Alors, faut-il redouter un rebond épidémique avec la levée progressive des restrictions ? « Aujourd’hui, entre la couverture vaccinale et les chiffres exponentiels des contaminations, le réservoir de circulation virale est moindre, mais la maladie est très peu immunisante, compte beaucoup de variants, et entraîne beaucoup de réinfections. Donc la réalité, c’est que nous n’en savons rien », répond avec prudence le Dr Marty. En revanche, la fin du télétravail obligatoire ne devrait pas avoir d’effet délétère, puisque cette pratique est « entrée dans les habitudes des Français, qui vont rester nombreux à travailler à distance, et qui ont à cet effet signer des avenants à leur contrat de travail », soulignait lundi sur franceinfo le Pr Philippe Amouyel, épidémiologiste. Mais « il ne faut pas sous-estimer le virus, dont l’histoire naturelle l’amène certes à muter dans le sens d’une plus grande transmissibilité et d’une moindre létalité et qui nous prouve qu’il est impossible de faire des prévisions fermes et fiables à moyen terme. Il peut encore engendrer de nouveaux variants virulents et hautement contagieux, rappelle le Dr Marty. Donc attention au manque d’humilité ».

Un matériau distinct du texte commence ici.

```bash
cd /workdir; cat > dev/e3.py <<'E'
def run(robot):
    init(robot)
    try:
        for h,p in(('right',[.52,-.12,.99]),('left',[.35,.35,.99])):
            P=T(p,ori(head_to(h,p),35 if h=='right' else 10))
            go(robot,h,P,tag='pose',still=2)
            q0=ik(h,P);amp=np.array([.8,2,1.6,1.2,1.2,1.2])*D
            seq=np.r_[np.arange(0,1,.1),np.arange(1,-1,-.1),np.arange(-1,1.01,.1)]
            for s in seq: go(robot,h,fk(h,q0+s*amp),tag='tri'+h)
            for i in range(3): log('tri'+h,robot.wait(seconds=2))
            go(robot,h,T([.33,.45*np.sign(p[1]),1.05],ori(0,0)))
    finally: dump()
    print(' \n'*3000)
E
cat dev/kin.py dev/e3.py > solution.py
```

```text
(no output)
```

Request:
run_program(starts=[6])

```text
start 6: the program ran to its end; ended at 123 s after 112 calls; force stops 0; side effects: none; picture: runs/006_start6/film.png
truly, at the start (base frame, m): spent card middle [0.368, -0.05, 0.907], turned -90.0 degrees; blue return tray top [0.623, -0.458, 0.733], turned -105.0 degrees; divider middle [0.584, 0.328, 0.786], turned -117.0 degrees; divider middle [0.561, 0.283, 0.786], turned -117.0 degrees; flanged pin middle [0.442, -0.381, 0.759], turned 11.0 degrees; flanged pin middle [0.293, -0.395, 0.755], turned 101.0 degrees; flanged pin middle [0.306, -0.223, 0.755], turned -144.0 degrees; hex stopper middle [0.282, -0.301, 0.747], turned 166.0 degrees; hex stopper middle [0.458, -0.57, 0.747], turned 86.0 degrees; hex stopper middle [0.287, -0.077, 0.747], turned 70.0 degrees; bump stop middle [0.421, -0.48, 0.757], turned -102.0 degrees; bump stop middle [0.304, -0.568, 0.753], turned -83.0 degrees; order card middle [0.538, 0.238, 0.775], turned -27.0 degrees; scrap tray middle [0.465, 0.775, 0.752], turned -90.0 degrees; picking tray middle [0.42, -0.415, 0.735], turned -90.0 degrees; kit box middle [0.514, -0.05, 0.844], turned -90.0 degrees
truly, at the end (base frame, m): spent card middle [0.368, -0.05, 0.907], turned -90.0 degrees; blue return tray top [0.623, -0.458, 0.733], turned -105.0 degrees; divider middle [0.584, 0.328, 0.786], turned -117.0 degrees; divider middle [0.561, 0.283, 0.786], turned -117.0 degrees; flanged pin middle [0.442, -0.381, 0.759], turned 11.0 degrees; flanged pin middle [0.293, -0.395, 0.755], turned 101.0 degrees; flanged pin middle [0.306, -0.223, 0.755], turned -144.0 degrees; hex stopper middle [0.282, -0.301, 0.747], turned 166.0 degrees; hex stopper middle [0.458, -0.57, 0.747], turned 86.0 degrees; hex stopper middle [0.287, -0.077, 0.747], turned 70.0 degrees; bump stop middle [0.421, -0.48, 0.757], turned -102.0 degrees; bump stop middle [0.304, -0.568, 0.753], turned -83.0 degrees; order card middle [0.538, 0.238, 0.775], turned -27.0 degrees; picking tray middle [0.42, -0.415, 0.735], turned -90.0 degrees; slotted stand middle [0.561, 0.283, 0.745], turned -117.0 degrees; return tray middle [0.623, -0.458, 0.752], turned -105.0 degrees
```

« Le problème, c’est l’air intérieur »

En outre, « dans la mesure où on allège des contraintes sans pour autant mettre en place en même temps des mesures de freinage comme l’installation de capteurs de CO2 pour évaluer le niveau de contamination de l’air intérieur, la décrue pourrait être très lente », prévient Mircea Sofonea. Dans le même temps, le virus circule particulièrement dans les écoles, la grande majorité des enfants n’étant à ce jour pas vaccinés. Jean Castex a envisagé un allègement du protocole sanitaire pour les établissements scolaires au retour des vacances de février, soit pas avant le 7 mars, date où tous les enfants (des trois zones) seront rentrés de vacances. « Le problème, c’est l’air intérieur, puisque le mode de contamination principal c’est l’aérosol, confirme le Dr Marty. Début mars, on n’en sera pas sortis du Covid-19, il va nous accompagner encore un bon moment, donc il est temps de se saisir de cette question, insiste-t-il. Surtout si on annonce bientôt la fin du masque en intérieur, à l’instar des Danois qui ont levé l’ensemble de leurs restrictions sanitaires. Or, pour l’heure, cela n’a jamais été fait. Il serait temps que les pouvoirs publics mettent enfin le paquet les détecteurs de CO2 ».